Jhonathan “Poppy” Jasean Oliver, a 32-year-old black man, was shot and killed Tuesday, June 21, in the 1400 bock of West 102nd Street in the Westmont neighborhood of South Los Angeles, according to Los Angeles County coroner’s records. 

Oliver, a graduate of Van Nuys High School and former wild lands firefighter, had recently returned to Los Angeles to help his 91-year-old grandfather, who had lived in the neighborhood for more than 50 years, said Camille Hubbard, the mother of their two sons, ages 4 and 5. 

Hubbard said she and their sons flew in from Chicago and arrived at 8 p.m. at the house where Oliver was staying with his grandfather. The family walked to a nearby Taco Bell, she said, but when they brought it home they realized they hadn’t gotten anything for the kids to drink. 

“Poppy said he’d run down to the liquor store to get some juice, and while he was gone I heard four gunshots,” Hubbard said. “I called his cellphone three times, and he didn’t answer. After the third call, I heard the police sirens and my heart dropped to my stomach. I told the kids to stay in the room while I went outside. I looked two houses down and saw him lying there.” 

Witnesses told investigators that Oliver was walking west on 102nd Street around 9 p.m. when a man got out of a white SUV parked along the curb and began shooting, hitting him multiple times, said Los Angeles County Sheriff’s Lt. Steve Jauch. 

The gunman, described only as male, then got back in the SUV, which headed west on 102nd Street until it was out of view, Jauch said. 

Oliver was pronounced dead at the scene at 9:31 p.m. with multiple gunshot wounds, according to the coroner's records. 

“At first I didn’t see any wounds on his front side, and I kept telling him to get up,” Hubbard said, “Then I looked at his side and he had all these bullet holes in his side.
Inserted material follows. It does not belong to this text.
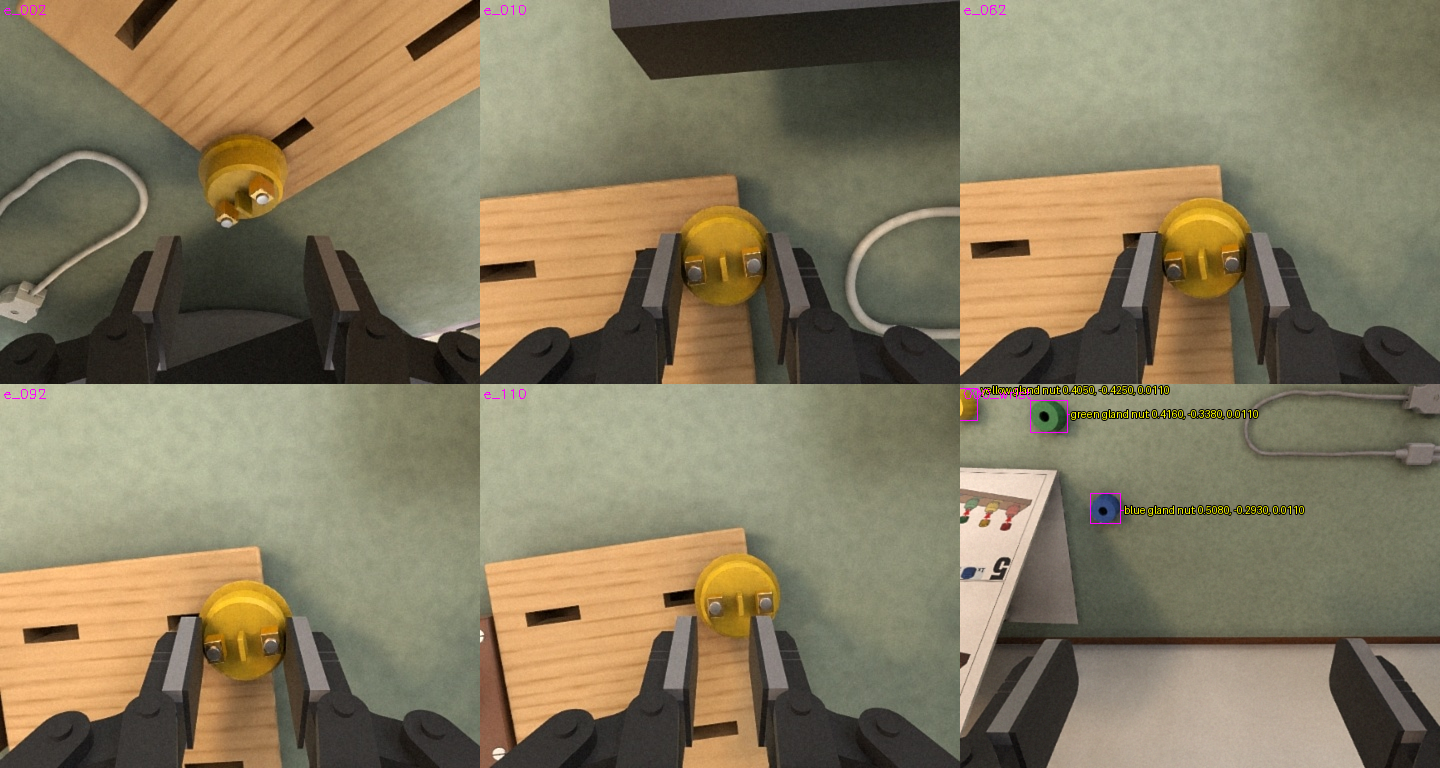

I couldn’t breathe, and the policemen pulled me away. We’d just gotten off the plane. The boys were so excited to spend the summer with their dad. I just couldn’t believe it.”
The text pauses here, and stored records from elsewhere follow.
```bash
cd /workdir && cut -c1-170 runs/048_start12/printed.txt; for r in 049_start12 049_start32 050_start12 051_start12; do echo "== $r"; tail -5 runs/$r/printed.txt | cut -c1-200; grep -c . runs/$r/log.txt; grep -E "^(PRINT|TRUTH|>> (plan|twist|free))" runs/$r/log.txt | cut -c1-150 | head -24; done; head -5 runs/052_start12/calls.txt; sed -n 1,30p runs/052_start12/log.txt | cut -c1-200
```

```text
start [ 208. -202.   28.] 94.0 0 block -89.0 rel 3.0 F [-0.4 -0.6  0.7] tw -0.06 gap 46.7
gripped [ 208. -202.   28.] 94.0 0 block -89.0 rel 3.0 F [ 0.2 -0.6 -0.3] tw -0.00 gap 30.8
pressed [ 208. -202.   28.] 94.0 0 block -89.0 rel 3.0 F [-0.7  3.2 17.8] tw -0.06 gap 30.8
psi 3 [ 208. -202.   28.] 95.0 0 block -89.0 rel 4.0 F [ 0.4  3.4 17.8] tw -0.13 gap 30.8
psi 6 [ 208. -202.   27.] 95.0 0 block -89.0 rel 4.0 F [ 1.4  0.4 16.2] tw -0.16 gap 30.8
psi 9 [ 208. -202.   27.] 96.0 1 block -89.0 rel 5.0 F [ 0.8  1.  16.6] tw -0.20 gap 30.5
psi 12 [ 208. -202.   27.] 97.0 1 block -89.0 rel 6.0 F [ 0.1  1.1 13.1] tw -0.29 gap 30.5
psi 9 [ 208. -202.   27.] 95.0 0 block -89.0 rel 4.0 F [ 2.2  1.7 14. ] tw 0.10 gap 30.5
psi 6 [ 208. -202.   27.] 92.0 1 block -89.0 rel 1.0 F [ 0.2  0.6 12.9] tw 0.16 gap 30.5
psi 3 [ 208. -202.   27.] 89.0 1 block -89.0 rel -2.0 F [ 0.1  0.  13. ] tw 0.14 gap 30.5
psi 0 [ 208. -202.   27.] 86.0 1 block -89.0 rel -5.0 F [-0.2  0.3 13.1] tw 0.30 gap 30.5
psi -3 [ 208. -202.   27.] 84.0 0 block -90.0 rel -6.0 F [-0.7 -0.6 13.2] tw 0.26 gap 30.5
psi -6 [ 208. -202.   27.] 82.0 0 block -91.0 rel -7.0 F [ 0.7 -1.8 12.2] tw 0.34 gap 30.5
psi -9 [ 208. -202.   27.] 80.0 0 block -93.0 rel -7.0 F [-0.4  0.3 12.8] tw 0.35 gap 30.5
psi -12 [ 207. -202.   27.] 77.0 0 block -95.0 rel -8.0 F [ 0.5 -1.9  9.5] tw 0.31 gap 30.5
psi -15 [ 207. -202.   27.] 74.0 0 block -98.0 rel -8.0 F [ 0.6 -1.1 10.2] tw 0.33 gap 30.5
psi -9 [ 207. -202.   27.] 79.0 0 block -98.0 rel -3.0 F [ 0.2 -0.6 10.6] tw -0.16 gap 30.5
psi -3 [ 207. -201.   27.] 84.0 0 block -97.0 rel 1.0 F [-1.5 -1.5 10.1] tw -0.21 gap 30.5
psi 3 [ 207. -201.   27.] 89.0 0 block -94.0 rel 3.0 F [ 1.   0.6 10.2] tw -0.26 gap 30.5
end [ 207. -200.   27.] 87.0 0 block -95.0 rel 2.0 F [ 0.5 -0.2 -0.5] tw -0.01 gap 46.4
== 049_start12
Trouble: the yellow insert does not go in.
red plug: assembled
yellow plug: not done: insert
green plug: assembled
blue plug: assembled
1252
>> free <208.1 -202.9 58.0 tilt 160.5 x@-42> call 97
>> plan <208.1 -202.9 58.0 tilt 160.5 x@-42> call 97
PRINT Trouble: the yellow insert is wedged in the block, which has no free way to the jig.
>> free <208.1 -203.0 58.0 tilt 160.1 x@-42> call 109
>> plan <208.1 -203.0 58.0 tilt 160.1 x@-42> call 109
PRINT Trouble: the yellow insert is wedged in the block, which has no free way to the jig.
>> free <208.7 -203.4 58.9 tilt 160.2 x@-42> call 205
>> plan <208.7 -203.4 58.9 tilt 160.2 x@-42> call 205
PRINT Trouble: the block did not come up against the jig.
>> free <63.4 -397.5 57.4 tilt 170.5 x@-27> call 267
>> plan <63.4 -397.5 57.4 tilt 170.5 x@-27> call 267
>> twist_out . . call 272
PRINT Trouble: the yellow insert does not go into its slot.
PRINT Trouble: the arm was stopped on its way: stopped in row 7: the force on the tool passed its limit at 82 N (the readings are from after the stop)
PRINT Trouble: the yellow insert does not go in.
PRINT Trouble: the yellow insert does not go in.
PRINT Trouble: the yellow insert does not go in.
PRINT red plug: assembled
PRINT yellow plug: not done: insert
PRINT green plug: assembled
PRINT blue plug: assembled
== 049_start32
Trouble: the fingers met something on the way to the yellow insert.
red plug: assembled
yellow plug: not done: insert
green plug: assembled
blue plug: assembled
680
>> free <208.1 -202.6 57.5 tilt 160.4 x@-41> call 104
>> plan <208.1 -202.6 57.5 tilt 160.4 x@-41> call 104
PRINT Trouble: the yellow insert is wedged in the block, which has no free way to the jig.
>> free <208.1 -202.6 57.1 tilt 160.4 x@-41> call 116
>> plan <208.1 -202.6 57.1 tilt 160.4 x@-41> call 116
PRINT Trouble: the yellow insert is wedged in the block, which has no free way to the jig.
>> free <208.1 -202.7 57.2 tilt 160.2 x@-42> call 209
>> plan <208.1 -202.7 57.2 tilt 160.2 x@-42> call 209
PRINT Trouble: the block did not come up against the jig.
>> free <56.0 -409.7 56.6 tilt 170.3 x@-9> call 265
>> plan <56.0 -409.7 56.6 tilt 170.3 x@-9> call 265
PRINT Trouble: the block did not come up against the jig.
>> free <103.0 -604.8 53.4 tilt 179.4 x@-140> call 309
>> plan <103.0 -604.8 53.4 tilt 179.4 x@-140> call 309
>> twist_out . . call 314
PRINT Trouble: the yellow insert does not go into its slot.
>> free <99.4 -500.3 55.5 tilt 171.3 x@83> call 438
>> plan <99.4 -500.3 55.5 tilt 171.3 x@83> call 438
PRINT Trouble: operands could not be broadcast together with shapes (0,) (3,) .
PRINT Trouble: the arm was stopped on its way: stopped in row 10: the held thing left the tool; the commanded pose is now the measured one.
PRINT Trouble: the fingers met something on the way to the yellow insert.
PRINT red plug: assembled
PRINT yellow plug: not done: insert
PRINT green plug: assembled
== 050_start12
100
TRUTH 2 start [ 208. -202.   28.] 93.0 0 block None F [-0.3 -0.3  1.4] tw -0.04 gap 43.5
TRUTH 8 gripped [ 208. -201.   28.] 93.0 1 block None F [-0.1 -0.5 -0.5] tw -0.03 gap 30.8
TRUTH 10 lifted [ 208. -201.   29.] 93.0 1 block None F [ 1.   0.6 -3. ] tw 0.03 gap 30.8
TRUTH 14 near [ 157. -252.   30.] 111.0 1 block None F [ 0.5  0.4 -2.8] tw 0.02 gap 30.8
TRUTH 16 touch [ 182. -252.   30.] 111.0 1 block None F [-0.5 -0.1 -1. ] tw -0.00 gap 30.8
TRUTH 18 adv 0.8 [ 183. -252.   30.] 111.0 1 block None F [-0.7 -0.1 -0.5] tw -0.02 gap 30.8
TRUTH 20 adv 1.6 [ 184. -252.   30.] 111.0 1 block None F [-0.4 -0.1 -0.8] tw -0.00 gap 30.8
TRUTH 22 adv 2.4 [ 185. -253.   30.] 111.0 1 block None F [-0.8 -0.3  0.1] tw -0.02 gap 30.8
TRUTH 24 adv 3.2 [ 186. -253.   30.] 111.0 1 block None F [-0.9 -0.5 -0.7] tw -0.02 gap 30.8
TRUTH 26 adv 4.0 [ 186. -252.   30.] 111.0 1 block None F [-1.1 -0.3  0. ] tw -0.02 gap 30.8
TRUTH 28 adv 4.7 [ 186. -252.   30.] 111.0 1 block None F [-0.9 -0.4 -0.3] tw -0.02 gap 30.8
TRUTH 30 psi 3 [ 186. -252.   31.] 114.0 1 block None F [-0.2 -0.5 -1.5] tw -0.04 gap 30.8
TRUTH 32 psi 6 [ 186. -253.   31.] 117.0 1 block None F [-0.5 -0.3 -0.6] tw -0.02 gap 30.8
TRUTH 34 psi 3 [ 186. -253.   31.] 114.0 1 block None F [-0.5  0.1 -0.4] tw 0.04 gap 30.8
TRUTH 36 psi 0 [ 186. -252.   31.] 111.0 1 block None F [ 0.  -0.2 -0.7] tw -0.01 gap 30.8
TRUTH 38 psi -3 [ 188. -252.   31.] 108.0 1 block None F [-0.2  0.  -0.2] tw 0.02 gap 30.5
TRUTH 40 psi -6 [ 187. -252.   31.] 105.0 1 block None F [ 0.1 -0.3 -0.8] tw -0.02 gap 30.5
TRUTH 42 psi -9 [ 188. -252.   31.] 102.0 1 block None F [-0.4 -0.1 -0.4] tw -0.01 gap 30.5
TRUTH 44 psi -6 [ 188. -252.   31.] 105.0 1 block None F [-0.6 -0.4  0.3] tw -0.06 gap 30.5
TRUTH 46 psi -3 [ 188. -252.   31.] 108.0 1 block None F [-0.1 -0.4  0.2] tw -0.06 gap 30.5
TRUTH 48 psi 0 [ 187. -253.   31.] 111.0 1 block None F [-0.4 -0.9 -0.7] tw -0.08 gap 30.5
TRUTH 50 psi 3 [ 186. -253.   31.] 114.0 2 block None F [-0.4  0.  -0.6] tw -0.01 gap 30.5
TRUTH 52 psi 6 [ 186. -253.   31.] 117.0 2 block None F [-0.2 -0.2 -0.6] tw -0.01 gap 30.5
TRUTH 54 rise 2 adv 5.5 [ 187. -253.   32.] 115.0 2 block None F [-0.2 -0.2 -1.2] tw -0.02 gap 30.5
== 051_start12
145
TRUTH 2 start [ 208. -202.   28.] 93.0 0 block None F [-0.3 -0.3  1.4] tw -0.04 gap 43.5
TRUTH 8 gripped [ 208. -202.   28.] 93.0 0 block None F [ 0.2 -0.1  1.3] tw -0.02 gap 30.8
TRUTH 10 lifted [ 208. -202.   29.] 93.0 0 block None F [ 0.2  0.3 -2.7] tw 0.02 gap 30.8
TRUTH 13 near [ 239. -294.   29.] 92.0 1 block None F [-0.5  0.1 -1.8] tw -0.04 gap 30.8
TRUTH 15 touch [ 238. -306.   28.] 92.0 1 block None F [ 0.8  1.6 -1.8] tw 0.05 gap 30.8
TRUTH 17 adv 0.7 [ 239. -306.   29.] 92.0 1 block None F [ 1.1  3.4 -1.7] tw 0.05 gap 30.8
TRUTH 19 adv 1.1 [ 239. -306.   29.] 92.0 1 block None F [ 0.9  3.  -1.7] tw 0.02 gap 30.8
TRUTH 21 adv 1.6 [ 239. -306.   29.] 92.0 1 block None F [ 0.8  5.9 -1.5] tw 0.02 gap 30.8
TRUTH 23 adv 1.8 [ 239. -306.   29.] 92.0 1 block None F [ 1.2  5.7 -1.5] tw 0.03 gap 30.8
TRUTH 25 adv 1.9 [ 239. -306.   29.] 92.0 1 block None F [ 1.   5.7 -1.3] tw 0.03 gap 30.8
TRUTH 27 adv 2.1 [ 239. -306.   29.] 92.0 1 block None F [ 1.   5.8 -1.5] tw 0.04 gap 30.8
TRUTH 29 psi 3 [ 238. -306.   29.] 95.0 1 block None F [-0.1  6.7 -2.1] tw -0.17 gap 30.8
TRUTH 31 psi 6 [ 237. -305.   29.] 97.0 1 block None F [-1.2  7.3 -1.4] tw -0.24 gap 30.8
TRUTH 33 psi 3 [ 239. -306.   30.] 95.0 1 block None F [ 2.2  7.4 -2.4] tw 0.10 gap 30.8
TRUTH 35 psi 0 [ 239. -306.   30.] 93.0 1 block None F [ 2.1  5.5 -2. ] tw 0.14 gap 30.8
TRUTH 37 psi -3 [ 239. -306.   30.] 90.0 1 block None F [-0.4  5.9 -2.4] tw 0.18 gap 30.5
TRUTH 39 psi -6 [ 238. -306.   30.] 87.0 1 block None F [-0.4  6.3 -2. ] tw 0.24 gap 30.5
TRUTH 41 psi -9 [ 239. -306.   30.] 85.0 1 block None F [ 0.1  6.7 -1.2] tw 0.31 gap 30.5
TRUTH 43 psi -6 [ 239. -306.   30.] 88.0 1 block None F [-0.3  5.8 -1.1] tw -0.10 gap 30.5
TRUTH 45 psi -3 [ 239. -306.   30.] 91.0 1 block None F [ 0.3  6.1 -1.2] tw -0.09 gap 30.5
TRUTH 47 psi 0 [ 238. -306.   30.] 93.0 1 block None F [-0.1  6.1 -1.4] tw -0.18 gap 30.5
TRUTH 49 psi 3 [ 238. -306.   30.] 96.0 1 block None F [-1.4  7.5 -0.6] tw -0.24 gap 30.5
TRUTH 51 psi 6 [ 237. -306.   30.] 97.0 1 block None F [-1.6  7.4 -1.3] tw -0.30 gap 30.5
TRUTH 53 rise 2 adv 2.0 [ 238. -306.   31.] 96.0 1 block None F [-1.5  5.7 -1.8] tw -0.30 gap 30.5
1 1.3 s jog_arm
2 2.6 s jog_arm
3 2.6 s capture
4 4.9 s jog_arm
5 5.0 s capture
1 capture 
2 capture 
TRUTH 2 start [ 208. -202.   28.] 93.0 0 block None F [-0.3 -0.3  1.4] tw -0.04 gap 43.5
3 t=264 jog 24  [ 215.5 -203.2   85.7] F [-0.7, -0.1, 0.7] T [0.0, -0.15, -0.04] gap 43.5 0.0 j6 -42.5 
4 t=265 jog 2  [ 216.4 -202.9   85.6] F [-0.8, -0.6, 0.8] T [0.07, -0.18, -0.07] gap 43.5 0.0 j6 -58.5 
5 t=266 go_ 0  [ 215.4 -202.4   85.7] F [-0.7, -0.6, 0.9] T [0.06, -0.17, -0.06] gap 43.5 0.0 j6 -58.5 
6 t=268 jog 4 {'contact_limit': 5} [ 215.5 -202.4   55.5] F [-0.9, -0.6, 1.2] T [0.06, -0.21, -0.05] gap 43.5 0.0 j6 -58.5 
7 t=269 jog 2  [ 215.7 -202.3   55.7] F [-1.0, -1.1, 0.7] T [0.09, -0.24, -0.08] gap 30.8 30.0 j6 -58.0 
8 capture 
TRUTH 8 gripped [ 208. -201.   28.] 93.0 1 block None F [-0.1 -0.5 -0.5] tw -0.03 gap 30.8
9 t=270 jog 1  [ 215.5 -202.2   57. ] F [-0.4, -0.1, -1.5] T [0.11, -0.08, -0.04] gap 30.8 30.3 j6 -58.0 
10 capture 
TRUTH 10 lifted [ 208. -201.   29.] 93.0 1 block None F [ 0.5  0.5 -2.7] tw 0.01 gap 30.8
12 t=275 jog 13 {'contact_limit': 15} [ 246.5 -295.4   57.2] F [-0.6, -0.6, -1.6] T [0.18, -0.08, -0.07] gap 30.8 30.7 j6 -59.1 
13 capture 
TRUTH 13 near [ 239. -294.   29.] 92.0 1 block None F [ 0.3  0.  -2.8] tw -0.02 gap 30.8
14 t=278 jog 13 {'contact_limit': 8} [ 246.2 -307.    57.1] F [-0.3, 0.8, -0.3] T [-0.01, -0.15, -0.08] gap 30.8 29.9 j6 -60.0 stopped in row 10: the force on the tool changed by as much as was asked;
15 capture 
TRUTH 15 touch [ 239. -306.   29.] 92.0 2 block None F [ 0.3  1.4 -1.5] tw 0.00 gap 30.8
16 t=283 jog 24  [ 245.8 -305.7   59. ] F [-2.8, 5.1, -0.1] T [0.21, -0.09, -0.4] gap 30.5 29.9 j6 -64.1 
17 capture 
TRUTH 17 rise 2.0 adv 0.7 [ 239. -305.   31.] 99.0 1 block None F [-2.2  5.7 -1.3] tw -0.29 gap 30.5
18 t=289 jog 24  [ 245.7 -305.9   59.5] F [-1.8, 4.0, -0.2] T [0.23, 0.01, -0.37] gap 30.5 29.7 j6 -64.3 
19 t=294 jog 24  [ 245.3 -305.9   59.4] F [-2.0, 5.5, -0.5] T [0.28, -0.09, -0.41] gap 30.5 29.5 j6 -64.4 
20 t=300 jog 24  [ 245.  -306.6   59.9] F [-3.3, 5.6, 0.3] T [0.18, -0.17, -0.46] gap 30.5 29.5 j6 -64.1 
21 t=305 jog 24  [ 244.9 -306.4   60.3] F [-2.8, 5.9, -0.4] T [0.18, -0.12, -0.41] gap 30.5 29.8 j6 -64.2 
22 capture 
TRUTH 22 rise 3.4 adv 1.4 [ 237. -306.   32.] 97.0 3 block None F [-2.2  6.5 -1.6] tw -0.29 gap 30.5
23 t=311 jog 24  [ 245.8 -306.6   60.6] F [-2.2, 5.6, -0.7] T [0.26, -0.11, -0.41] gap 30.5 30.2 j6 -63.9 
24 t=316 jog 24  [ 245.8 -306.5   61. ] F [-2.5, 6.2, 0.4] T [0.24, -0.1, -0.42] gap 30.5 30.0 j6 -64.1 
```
Hubbard said she believes Oliver tried to lead the gunman away from his family’s house. “Looking at the blood splatters, he was just a house away from us when he got shot the first time,” she said. “I think he realized they were going to follow him with that gun, so he turned around and ran the opposite direction. He sacrificed his life for his granddad and his kids.”

Oliver and Hubbard had been living in Chicago for three years, close to her family and where she grew up, she said.

He tried to get work as a firefighter there and was working with a moving company, or as a handyman and gardener in the meantime. He was constantly helping friends and family with projects around their homes, she said.

Oliver had moved back to Westmont in late May, to help with his grandfather’s care and provide a place for them to stay until Hubbard, a model and aspiring actress, found a good place for them to live. 

His plan was to get back into firefighting, she said, but more than anything, Oliver was looking forward to a summer with his sons and his older daughter, who turns 8 on the Fourth of July. The last thing he told them, she said, was how they were going to fix up some of his grandfather’s old boats to do more fishing. 

“He was just so excited for his boys to be out here with him in California,” she said. “He was a family guy; all he cared about was his kids.” 

After the shooting, Hubbard returned to Chicago to be with her family, waiting for the funeral and trying to make sense of what happened. People in the neighborhood told Hubbard that the shooter got out of a white BMW X5 and that there was suspicion that a Lexus behind the BMW might have also been involved. 

Oliver had never been involved in gangs, she said, or even been arrested, but she wonders if he was targeted because he was an unfamiliar face in that neighborhood. 

“His mom told me when Poppy first got there, she made sure she introduced him to everybody on the block. But maybe the people who shot him lived two blocks over and they’d probably never seen his face before,” she said.

“It’s crazy -- this world is crazy. I wish he had just stayed in Chicago. We have our problems there, but it was probably safer than him coming back home. ... He wasn’t even home for a month.”